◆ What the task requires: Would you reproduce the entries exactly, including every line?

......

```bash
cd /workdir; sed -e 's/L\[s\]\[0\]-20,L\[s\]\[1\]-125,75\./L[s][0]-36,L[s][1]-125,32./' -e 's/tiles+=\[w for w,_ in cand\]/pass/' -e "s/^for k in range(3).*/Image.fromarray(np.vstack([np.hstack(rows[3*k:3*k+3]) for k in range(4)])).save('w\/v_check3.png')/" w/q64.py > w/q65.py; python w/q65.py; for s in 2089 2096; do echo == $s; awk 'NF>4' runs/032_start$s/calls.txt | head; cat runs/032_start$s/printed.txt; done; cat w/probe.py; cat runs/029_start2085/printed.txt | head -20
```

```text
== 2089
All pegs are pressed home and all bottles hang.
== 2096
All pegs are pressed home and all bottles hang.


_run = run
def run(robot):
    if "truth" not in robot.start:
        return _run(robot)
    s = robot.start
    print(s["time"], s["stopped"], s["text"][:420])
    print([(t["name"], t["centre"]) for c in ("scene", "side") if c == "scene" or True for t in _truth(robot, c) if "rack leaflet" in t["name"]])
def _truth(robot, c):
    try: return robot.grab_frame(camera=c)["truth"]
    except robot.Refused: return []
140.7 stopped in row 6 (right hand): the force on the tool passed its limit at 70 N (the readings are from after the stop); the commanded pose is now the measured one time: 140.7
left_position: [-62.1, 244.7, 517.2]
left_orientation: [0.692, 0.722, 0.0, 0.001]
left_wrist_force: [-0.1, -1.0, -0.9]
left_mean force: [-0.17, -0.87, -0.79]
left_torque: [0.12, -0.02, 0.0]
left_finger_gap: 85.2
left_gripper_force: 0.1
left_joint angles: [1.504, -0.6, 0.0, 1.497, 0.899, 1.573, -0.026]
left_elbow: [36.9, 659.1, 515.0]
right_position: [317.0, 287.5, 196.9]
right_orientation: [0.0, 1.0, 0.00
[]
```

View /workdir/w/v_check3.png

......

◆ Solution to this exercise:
```bash
cd /workdir; sed -e 's/L\[s\]\[0\]-20,L\[s\]\[1\]-125,75\./L[s][0]-36,L[s][1]-125,32./' -e 's/tiles+=\[w for w,_ in cand\]/pass/' -e "s/^for k in range(3).*/Image.fromarray(np.vstack([np.hstack(rows[3*k:3*k+3]) for k in range(4)])).save('w\/v_check3.png')/" w/q64.py > w/q65.py; python w/q65.py; for s in 2089 2096; do echo == $s; awk 'NF>4' runs/032_start$s/calls.txt | head; cat runs/032_start$s/printed.txt; done; cat w/probe.py; cat runs/029_start2085/printed.txt | head -20
```

```text
== 2089
All pegs are pressed home and all bottles hang.
== 2096
All pegs are pressed home and all bottles hang.


_run = run
def run(robot):
    if "truth" not in robot.start:
        return _run(robot)
    s = robot.start
    print(s["time"], s["stopped"], s["text"][:420])
    print([(t["name"], t["centre"]) for c in ("scene", "side") if c == "scene" or True for t in _truth(robot, c) if "rack leaflet" in t["name"]])
def _truth(robot, c):
    try: return robot.grab_frame(camera=c)["truth"]
    except robot.Refused: return []
140.7 stopped in row 6 (right hand): the force on the tool passed its limit at 70 N (the readings are from after the stop); the commanded pose is now the measured one time: 140.7
left_position: [-62.1, 244.7, 517.2]
left_orientation: [0.692, 0.722, 0.0, 0.001]
left_wrist_force: [-0.1, -1.0, -0.9]
left_mean force: [-0.17, -0.87, -0.79]
left_torque: [0.12, -0.02, 0.0]
left_finger_gap: 85.2
left_gripper_force: 0.1
left_joint angles: [1.504, -0.6, 0.0, 1.497, 0.899, 1.573, -0.026]
left_elbow: [36.9, 659.1, 515.0]
right_position: [317.0, 287.5, 196.9]
right_orientation: [0.0, 1.0, 0.00
[]
```

View /workdir/w/v_check3.png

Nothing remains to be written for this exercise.